They also agreed to hold the next summit in Tunisia in 2015.
The two-day summit, organized by the Arab League was hosted by the Kingdom with the Custodian of the Two Holy Mosques, King Abdullah, as its Chairman.
On behalf of Custodian of the Two Holy Mosques, King Abdullah, Crown Prince Salman, deputy premier and minister of defense took over the chairmanship from his predecessor, Muhammad Mursi, at the commencement of the summit on Monday.
Leaders from countries including Saudi Arabia, UAE, Egypt, Iraq, Jordan, Lebanon, Kuwait, Qatar, Bahrain, the Sultanate of Oman, Morocco, Tunisia, Algeria, Sudan, Palestine, Yemen, Libya, Mauritania, Somalia, Djibouti, and Comoros Islands attended the meeting held at the King Abdul Aziz International Conference Hall in the capital.
Arab League Secretary General, Nabil Elarabi, who read out the Riyadh declaration, stressed the importance of the speedy implementation of all decisions passed at the two summits.
It also emphasized the determination of the leaders to remove all barriers that stand in the way of inter-Arab trade and support small and medium enterprises in member countries. The leaders have called for strengthening joint Arab work so as to improve the living conditions and welfare of their citizens.
They also welcomed the initiative of the Custodian of the Two Holy Mosques, King Abdullah, on the increase of the capital of joint Arab funds by 50 percent to meet the growing needs for the socio-economic development in the Arab countries.

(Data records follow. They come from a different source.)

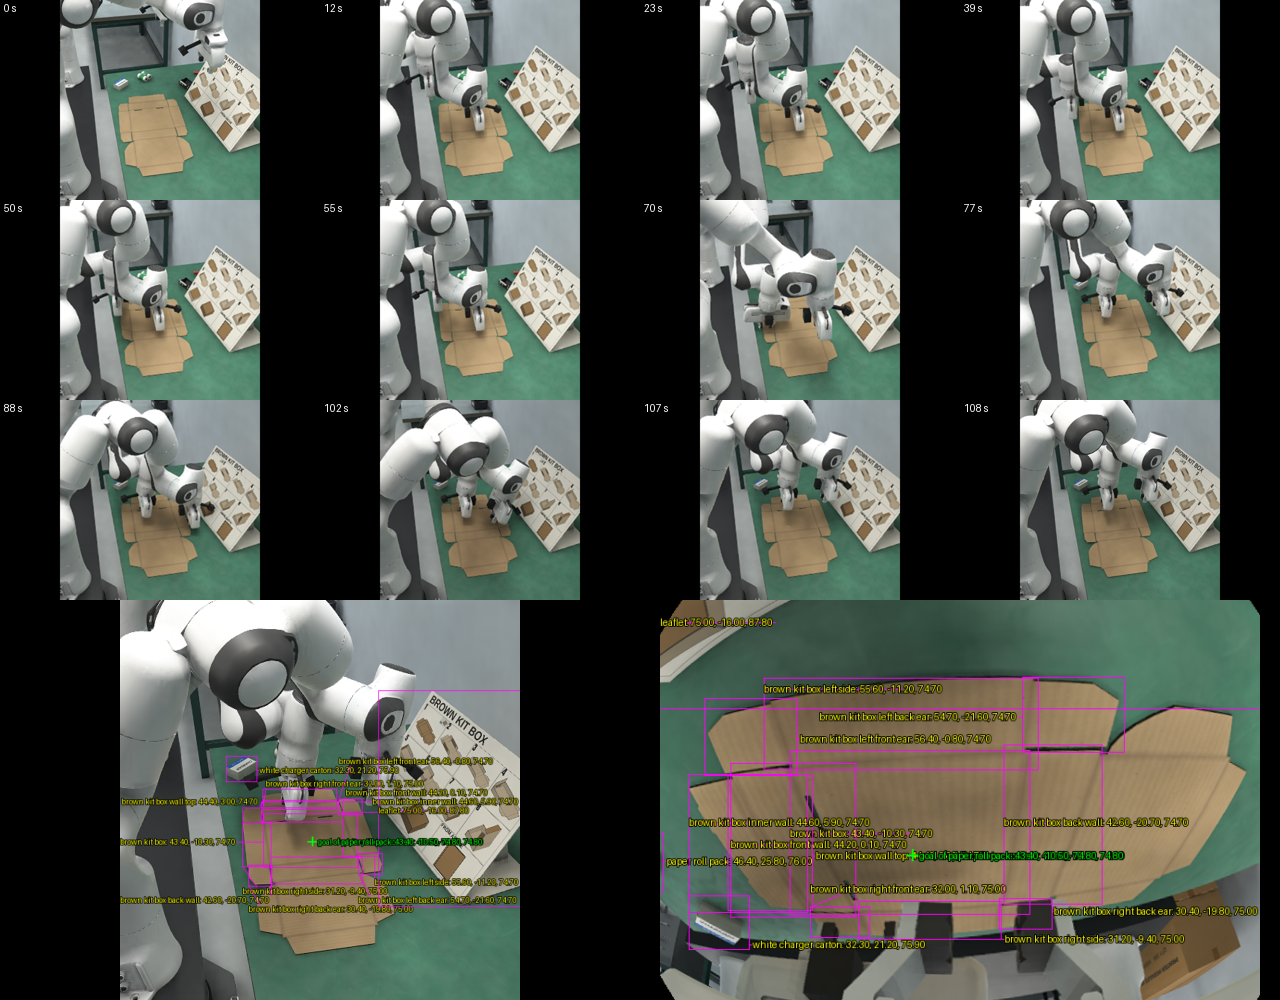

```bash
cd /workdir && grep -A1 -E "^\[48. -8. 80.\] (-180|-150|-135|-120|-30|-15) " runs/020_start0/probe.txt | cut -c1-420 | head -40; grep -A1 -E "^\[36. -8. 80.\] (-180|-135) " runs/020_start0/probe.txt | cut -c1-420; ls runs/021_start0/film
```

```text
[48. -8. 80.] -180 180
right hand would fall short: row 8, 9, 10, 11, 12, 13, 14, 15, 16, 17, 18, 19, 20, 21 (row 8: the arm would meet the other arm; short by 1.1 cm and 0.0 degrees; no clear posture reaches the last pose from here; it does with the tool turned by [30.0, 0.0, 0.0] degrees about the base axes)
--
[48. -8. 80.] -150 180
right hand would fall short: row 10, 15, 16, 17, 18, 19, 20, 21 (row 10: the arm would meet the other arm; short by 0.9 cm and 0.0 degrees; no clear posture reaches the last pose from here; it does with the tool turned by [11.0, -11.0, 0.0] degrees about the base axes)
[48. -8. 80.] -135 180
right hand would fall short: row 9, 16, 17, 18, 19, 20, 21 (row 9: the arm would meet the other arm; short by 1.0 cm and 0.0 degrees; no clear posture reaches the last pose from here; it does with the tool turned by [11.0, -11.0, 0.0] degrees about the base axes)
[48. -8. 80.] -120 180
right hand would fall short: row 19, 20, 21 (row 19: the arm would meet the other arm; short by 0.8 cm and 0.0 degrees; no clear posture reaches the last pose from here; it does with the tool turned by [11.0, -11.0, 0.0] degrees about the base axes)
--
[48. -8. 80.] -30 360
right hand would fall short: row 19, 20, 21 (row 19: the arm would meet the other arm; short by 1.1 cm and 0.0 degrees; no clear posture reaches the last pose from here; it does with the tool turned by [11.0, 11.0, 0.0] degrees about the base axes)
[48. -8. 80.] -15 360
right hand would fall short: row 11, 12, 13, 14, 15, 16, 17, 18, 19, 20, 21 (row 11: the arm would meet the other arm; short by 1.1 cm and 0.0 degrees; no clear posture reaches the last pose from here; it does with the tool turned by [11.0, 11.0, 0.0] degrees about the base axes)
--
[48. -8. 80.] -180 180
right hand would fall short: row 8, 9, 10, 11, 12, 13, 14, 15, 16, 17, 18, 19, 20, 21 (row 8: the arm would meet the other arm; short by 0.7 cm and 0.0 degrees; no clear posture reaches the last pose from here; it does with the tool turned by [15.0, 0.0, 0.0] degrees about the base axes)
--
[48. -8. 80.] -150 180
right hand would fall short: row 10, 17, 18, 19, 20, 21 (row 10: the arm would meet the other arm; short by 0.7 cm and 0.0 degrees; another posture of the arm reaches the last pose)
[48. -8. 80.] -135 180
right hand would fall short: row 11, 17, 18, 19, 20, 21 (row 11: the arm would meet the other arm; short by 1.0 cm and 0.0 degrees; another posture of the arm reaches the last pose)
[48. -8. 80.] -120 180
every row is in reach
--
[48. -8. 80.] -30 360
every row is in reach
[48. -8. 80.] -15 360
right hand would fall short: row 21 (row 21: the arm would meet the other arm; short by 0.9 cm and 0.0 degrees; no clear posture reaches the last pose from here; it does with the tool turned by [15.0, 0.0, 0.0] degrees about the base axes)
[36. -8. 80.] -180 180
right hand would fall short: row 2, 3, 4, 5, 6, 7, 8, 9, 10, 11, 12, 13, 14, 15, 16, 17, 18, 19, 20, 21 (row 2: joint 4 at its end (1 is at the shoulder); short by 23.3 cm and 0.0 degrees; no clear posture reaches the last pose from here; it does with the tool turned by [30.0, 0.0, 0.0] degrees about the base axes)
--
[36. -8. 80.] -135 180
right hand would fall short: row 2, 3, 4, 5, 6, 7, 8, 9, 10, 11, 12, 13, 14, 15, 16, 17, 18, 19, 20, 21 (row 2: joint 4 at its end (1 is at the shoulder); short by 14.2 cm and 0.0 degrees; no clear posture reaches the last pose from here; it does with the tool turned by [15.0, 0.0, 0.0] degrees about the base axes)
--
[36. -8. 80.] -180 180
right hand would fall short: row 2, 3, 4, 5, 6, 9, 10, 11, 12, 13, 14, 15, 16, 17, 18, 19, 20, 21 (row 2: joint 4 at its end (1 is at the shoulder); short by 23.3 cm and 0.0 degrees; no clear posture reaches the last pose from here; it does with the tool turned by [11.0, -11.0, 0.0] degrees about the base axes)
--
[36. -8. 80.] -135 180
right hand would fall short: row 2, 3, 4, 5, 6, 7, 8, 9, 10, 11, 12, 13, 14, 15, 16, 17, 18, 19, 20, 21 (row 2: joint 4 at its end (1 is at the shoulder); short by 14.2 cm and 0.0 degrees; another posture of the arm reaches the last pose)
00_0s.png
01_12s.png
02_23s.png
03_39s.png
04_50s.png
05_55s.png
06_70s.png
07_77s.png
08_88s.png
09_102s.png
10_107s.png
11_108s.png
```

The King’s initiative also called for an increase of capital in joint Arab companies by, at least, 50 percent in a bid to develop their potential for establishing of joint Arab ventures.
They also encouraged inter-Arab investments which, they said, would create new job opportunities, reduce rates of unemployment, curb poverty levels, and promote Arab investment within their countries to enhance economic development in the Arab region. To encourage the flow of inter-Arab investments, they adopted a unified agreement for a capital fund in Arab countries to boost Arab, regional and international development that would increase the flow of inter-Arab investments and make the region more attractive to investors.
They also expressed a commitment to create a conducive environment for investment in their respective countries.
Also adopted was an Arab strategy for the use of renewable energy (2010-2030) aimed at meeting the growing demand for energy and diversifying sources to meet requirements for sustainable development. The strategy is also intended to set up an Arab market in partnership with the private sector for renewable energy, which will create new job opportunities.
It was also demanded that constructive measures be taken to combat hunger and to provide instant relief in emergency situations arising from food security.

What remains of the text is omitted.